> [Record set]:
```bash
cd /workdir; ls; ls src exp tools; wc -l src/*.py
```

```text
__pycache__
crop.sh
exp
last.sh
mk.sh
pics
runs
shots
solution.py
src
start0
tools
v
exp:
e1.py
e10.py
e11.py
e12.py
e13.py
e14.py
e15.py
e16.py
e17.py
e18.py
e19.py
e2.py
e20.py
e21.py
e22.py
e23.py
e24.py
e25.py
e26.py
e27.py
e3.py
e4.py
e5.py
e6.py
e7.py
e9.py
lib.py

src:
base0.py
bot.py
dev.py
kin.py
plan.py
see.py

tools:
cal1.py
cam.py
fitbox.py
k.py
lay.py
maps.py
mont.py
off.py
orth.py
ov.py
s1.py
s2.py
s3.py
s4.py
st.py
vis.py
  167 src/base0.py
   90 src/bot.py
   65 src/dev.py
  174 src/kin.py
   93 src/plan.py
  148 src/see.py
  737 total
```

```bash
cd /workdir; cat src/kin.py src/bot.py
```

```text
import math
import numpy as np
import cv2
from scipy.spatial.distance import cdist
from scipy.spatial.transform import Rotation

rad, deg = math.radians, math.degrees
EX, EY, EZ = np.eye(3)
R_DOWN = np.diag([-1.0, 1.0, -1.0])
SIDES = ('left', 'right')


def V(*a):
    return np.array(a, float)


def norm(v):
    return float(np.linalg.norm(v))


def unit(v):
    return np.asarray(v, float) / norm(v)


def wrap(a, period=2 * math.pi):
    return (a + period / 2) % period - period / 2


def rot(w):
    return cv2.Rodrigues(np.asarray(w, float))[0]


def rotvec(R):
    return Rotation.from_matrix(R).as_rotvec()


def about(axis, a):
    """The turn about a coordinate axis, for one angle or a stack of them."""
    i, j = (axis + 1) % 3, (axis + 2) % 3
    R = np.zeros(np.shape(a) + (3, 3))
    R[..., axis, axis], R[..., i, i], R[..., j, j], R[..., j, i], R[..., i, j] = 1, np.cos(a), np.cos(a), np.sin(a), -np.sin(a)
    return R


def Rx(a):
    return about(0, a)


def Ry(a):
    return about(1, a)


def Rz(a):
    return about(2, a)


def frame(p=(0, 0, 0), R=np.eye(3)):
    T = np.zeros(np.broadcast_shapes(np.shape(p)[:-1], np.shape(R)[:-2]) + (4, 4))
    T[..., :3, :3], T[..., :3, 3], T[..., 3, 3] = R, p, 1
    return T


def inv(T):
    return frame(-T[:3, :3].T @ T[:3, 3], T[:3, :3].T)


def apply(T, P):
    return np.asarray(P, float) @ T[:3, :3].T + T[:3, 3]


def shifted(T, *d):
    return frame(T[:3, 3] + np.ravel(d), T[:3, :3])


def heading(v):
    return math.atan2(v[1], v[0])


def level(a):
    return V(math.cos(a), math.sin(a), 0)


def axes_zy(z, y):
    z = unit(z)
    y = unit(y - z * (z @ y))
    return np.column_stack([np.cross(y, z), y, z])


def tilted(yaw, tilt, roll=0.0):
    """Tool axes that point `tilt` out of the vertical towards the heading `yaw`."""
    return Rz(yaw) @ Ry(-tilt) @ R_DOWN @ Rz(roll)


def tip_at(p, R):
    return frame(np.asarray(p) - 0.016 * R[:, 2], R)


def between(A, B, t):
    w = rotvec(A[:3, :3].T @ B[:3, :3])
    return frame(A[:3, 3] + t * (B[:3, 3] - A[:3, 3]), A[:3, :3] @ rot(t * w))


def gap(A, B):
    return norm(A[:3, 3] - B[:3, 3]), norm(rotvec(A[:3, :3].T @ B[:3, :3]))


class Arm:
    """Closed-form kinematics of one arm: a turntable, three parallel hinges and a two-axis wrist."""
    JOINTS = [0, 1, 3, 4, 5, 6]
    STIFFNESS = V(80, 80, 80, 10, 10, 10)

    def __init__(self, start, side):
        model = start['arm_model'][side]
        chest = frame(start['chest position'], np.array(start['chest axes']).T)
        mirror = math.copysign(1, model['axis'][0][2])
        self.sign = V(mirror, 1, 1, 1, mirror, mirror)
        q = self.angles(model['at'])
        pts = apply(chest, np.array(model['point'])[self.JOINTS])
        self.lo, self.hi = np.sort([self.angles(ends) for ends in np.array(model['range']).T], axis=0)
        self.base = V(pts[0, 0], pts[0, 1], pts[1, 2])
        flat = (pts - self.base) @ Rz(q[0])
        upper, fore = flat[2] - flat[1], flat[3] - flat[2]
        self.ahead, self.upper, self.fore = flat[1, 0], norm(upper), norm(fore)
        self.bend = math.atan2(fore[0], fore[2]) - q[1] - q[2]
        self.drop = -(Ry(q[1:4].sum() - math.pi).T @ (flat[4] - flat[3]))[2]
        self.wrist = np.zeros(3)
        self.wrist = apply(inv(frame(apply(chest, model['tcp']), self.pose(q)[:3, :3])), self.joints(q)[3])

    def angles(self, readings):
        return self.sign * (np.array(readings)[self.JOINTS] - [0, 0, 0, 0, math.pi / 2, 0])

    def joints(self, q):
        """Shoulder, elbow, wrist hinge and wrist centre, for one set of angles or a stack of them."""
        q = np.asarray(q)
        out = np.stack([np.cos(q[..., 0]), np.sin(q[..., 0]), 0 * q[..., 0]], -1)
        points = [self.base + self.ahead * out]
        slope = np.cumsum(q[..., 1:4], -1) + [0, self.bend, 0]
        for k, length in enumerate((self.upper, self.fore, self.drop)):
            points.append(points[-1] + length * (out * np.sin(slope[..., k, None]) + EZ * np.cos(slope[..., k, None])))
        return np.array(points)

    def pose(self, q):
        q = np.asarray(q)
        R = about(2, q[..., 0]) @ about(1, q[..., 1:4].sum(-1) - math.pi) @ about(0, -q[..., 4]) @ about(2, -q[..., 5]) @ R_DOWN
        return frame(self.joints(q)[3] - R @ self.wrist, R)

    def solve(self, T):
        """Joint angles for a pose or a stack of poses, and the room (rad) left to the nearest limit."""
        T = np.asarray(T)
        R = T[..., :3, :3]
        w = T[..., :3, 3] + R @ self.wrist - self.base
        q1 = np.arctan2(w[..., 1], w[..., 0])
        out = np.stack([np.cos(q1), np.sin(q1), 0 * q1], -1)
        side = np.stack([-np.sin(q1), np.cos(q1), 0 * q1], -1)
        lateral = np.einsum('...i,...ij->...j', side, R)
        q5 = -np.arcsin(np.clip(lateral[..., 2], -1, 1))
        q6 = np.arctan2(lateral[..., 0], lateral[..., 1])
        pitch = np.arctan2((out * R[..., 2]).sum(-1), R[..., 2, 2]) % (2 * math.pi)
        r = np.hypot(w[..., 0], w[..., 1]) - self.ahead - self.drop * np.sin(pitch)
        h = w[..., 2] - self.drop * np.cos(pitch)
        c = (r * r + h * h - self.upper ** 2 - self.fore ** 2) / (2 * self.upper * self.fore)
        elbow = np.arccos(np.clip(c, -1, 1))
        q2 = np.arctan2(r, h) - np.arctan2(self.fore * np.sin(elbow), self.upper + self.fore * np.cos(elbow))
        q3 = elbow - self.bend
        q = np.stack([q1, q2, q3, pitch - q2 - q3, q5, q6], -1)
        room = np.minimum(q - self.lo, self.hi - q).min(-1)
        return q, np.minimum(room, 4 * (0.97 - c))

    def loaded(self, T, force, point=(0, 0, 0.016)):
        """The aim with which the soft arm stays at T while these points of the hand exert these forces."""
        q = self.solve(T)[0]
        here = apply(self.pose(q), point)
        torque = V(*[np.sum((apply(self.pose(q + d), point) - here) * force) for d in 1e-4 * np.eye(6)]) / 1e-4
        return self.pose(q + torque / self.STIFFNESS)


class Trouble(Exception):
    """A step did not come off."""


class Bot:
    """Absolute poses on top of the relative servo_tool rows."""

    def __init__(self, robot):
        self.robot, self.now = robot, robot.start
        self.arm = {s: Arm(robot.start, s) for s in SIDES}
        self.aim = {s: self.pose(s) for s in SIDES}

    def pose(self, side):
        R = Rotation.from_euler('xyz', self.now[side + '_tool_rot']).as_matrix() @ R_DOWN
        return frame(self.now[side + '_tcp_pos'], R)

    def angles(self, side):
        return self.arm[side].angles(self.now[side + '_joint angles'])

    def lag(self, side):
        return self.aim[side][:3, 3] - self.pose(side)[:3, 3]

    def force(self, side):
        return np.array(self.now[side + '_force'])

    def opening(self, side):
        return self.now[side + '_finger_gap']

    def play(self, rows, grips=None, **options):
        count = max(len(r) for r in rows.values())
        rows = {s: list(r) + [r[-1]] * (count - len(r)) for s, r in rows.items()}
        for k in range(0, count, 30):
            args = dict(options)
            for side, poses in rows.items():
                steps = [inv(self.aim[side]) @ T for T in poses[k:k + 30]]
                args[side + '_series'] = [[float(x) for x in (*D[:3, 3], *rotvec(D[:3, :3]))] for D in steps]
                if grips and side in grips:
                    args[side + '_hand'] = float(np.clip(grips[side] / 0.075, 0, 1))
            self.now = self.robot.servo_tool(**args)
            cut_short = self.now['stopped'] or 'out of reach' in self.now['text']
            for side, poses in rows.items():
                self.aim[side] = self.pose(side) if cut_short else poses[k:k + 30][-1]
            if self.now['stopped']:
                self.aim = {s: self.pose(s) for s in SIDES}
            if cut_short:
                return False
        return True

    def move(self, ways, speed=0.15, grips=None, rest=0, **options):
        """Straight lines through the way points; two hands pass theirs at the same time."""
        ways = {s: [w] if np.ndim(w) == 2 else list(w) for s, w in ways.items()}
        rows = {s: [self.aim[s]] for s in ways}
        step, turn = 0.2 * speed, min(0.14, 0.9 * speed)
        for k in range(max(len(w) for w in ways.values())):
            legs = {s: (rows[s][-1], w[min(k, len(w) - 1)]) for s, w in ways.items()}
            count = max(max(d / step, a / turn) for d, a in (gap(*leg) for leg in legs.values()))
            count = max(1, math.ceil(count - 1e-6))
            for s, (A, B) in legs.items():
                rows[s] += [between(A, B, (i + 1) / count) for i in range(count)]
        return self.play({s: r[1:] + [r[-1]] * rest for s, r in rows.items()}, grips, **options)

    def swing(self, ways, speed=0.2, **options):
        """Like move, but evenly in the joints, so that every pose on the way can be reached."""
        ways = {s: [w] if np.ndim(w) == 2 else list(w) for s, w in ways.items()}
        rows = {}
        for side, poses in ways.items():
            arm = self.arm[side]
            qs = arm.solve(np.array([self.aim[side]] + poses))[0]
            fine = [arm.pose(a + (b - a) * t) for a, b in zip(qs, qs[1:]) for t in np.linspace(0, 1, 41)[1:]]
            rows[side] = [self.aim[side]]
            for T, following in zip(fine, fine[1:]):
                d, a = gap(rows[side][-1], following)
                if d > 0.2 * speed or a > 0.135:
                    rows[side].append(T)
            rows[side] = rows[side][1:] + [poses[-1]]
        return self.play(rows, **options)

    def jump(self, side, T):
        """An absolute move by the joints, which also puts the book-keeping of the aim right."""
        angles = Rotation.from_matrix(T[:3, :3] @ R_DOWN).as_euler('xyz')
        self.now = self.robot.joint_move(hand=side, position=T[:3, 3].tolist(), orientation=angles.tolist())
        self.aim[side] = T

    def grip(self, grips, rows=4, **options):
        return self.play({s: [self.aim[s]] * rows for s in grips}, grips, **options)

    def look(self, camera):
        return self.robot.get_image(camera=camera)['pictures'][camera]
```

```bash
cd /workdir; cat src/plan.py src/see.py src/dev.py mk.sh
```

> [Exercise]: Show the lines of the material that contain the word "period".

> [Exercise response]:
def wrap(a, period=2 * math.pi):
    return (a + period / 2) % period - period / 2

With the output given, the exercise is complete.